Informam-nos que as empresas
têm alma, o que é efetivamente a
notícia mais aterradora do mundo. O marketing é agora o instrumento de controle social e forma
a raça impudente de nossos senhores".
A aguda percepção de Deleuze
sobre as transformações de fundo
no capitalismo contemporâneo
impõe-se com tamanha força durante a leitura de "Sem Logo" que
parece quase impossível não ver
boa parte do livro como sua involuntária ilustração. Isso, porém,
não diminui em nada o mérito do
trabalho de Naomi Klein, publicado dez anos depois -até porque
ao panorama da expansão estratégica das marcas ela contrapõe a
disseminação das lutas que se desenvolveram durante toda a década contra as corporações e que
ainda não haviam despontado no
cenário político internacional
quando o filósofo escreveu o texto
acima.
Trata-se de um livro militante,
escrito em linguagem jornalística,
que deve ser lido na esteira do
movimento antiglobalização,
portanto à luz das revoltas de
Seattle, Montreal, Washington,
Gênova e das reuniões do Fórum
Social Mundial de Porto Alegre.
Como esclarece a autora, na
"Introdução": "O título "Sem Logo" não deve ser interpretado como um slogan literal (como em
"Chega de Logomarcas!") ou como um logo pós-logo (já existe
uma linha de roupas "No Logo",
ou assim me disseram). Em vez
disso, é uma tentativa de apreender uma atitude anticorporação
que vejo surgir em muitos jovens
militantes. Este livro apóia-se em
uma hipótese simples: quando
mais pessoas descobrirem os segredos das grifes da teia logo-mundial, a revolta estimulará o
próximo grande movimento político, uma grande onda de oposição dirigida contra corporações
transnacionais, particularmente
aquelas com marcas muito conhecidas".
Agentes de significado
A jornalista canadense concebeu seu livro em quatro blocos:
"Sem Espaço", "Sem Opções",
"Sem Empregos" e... "Sem Logo".
Os três primeiros descrevem criticamente a formação de uma rede
tentacular de marcas que ambiciona colonizar o planeta, conquistando os corações e as mentes
por meio de sua onipresença e valorização incessante; o último
procura mapear as manifestações
que, nascendo nos "campi" e nas
comunidades, nas ruas ou na cena cultural, nos tribunais ou na
internet, no Primeiro ou no Terceiro mundos, fizeram da rebeldia contra as marcas e da atitude
anticorporação o vetor de expressão da resistência à globalização
neoliberal. Como se Klein pretendesse primeiro nos fazer ver a força específica do capitalismo na
era do marketing, para depois esboçar as linhas de contra-ataque.

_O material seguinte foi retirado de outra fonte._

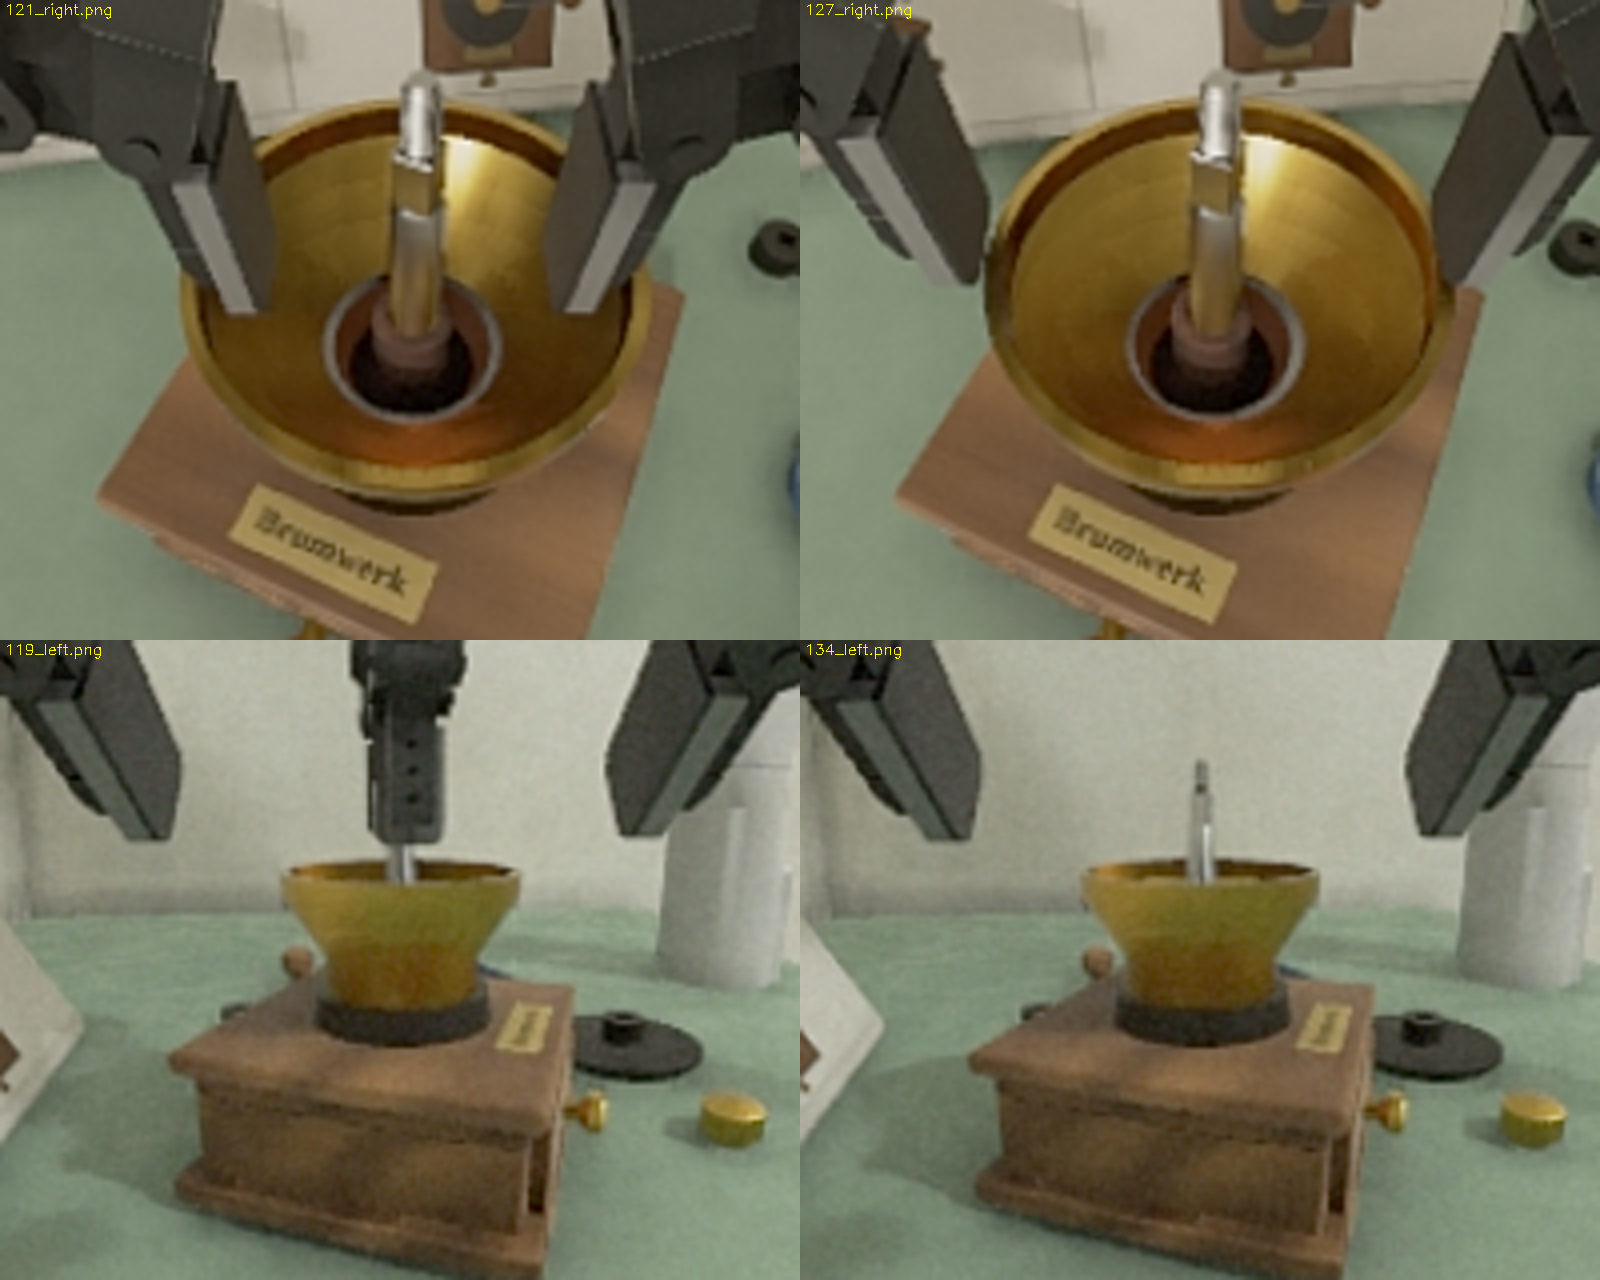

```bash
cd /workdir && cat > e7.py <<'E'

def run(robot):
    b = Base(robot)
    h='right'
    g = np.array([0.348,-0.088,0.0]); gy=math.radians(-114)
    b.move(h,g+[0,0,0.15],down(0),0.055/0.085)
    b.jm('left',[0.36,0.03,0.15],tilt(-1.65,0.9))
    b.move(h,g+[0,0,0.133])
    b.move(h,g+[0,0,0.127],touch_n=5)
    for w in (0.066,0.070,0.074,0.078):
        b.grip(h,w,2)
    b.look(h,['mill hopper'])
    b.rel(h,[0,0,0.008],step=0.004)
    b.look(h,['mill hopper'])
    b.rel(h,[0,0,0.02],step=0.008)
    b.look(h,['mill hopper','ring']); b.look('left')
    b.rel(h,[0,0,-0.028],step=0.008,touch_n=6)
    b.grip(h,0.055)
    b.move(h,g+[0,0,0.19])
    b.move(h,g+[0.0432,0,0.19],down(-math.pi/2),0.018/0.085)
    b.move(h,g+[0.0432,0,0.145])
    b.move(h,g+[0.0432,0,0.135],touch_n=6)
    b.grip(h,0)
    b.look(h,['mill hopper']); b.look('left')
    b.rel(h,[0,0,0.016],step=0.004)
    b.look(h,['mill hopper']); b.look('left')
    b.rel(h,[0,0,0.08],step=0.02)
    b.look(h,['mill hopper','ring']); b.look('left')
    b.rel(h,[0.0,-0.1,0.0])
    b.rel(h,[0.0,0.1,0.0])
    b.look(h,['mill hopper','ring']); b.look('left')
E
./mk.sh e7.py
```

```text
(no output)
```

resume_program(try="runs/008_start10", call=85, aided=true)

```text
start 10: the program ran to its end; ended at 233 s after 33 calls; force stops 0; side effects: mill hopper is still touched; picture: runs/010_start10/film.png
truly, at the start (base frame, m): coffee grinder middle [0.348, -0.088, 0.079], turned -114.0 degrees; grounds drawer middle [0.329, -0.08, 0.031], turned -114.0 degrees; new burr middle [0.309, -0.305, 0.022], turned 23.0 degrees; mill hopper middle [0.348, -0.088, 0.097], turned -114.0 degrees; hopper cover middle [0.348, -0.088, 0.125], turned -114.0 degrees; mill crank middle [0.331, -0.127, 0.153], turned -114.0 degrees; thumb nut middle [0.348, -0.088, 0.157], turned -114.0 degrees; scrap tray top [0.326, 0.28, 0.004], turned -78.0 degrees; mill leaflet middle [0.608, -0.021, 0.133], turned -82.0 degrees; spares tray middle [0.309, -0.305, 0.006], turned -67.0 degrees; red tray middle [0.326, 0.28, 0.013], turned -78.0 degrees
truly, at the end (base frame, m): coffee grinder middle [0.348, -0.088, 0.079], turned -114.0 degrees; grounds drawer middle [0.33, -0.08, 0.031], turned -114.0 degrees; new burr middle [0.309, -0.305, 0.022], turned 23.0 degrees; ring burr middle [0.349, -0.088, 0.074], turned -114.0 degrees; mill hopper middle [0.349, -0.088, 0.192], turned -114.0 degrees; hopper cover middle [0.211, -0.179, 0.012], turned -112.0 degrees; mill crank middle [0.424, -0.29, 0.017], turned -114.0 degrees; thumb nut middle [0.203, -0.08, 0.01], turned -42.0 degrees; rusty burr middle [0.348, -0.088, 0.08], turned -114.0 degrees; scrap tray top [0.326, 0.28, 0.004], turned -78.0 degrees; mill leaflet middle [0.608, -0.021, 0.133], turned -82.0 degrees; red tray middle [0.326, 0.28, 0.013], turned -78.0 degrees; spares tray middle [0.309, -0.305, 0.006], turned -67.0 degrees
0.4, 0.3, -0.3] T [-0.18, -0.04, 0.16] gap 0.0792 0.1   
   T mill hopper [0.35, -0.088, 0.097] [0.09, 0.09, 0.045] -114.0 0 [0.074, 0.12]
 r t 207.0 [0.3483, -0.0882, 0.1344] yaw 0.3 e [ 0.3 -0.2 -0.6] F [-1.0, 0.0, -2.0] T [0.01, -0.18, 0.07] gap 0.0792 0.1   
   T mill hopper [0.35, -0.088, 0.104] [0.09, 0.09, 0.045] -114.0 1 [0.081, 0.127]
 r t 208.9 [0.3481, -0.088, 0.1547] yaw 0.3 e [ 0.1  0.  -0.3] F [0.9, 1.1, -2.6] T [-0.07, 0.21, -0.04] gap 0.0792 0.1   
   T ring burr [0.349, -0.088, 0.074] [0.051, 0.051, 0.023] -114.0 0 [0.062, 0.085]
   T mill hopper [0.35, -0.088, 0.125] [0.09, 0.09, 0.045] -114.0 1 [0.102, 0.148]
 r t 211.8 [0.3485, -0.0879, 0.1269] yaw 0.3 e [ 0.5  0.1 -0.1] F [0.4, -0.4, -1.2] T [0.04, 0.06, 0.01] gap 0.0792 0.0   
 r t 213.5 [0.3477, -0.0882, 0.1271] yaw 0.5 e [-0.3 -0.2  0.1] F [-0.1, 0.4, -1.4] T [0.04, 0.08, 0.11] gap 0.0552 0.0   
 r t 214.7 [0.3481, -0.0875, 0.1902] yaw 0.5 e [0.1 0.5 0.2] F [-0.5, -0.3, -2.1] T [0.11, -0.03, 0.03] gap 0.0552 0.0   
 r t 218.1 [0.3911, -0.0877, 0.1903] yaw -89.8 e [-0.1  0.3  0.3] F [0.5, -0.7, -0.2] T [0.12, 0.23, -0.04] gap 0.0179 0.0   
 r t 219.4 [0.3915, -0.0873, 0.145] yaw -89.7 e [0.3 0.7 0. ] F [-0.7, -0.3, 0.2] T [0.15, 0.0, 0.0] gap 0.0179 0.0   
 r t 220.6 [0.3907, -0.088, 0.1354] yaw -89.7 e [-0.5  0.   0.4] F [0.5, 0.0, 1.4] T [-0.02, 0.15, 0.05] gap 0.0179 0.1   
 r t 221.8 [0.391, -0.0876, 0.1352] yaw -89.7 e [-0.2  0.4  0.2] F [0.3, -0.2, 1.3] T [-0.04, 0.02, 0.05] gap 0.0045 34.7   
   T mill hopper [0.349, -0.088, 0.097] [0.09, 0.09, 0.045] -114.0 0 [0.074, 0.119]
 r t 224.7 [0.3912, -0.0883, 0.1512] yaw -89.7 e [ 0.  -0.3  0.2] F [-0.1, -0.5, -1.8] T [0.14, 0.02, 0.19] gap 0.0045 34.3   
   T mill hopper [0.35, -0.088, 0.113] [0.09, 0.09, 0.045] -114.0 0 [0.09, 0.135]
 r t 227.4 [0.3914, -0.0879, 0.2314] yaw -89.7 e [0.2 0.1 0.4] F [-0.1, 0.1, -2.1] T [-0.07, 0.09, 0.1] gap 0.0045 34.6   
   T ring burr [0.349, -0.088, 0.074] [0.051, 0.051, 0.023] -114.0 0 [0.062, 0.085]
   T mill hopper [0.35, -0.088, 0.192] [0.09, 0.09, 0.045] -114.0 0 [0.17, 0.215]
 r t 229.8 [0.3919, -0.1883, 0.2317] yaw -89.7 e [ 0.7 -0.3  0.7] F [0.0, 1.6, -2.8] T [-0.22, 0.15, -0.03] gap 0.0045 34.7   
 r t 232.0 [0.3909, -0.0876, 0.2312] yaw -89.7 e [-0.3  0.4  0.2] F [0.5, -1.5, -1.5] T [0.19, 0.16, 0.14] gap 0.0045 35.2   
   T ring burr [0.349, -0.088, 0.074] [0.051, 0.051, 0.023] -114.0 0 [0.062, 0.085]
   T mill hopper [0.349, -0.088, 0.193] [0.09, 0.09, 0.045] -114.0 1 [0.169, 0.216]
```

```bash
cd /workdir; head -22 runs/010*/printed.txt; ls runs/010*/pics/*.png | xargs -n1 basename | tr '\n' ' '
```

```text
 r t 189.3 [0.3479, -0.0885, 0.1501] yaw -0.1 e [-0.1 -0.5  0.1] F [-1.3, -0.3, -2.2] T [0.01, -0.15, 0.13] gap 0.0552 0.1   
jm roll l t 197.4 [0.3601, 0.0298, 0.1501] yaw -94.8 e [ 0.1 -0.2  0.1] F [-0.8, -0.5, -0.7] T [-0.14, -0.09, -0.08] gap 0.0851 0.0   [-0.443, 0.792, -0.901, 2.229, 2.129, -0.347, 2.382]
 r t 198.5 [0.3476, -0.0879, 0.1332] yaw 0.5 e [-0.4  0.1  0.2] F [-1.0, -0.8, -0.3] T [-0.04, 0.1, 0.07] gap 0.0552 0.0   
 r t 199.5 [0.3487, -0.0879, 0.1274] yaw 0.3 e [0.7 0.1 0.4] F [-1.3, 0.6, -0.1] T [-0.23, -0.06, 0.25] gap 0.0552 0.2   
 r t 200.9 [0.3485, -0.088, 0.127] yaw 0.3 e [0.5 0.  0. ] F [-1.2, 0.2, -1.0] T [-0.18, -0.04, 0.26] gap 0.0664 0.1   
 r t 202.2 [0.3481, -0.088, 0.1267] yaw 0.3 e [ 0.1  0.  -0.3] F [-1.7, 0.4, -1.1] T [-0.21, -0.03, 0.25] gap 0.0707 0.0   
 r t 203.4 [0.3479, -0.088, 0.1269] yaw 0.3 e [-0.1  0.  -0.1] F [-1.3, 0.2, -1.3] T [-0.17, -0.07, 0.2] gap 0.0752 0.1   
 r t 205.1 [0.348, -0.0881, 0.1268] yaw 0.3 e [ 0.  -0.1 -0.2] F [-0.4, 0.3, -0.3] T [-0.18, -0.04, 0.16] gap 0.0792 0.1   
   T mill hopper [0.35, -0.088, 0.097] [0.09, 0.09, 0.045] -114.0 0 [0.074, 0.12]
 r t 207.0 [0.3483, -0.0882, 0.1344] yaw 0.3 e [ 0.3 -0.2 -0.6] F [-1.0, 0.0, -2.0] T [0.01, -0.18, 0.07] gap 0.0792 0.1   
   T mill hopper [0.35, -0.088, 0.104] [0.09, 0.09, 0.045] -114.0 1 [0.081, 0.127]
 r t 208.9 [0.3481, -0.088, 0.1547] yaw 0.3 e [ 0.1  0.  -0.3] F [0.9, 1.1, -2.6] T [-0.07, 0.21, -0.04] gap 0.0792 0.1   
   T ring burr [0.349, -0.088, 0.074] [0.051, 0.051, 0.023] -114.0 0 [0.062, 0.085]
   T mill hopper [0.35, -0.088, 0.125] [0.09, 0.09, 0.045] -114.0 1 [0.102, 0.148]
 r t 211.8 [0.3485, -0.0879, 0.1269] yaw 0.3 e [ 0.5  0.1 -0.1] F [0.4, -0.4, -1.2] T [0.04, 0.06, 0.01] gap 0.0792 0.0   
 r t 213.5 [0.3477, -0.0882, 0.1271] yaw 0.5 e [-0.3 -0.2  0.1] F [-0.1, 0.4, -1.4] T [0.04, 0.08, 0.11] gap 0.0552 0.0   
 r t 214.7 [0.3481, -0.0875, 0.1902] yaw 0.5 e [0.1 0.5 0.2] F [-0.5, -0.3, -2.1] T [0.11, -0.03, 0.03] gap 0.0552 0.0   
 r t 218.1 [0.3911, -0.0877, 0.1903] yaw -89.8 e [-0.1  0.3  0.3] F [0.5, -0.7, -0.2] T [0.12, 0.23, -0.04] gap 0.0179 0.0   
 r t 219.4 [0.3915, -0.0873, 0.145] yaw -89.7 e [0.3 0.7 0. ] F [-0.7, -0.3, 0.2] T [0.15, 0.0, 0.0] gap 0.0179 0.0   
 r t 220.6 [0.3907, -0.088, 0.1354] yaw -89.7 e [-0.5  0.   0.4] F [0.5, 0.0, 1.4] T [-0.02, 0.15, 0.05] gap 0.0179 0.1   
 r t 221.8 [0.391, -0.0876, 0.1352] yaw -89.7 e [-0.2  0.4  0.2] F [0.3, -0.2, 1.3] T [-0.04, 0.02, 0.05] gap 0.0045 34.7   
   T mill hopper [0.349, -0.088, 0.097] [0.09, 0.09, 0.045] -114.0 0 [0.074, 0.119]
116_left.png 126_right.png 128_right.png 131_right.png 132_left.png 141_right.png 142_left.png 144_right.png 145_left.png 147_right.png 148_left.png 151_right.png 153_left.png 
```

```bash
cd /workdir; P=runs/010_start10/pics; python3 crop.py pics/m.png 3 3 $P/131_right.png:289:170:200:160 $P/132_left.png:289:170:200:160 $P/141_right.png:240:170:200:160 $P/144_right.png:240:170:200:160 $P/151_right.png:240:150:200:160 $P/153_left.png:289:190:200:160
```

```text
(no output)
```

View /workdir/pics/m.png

Vamos, porém, por partes. Os
capítulos de "Sem Espaço" narram o deslocamento de foco da
fábrica para a empresa, da fabricação para a promoção de vendas
e principalmente das coisas-produtos para as imagens de marca.
Vários autores já apontaram a importância socioeconômica desse
processo de "desmaterialização"
e dele tiraram as mais variadas
conclusões. Aqui, entretanto, interessa saber como a Reebok, a
Disney, a Levi's, a Calvin Klein ou
a Body-Shop passam de fabricantes de produtos a "agentes de significado", já que o "branding"
consiste em desenvolver a espiritualidade do produto como encarnação da transcendência corporativa.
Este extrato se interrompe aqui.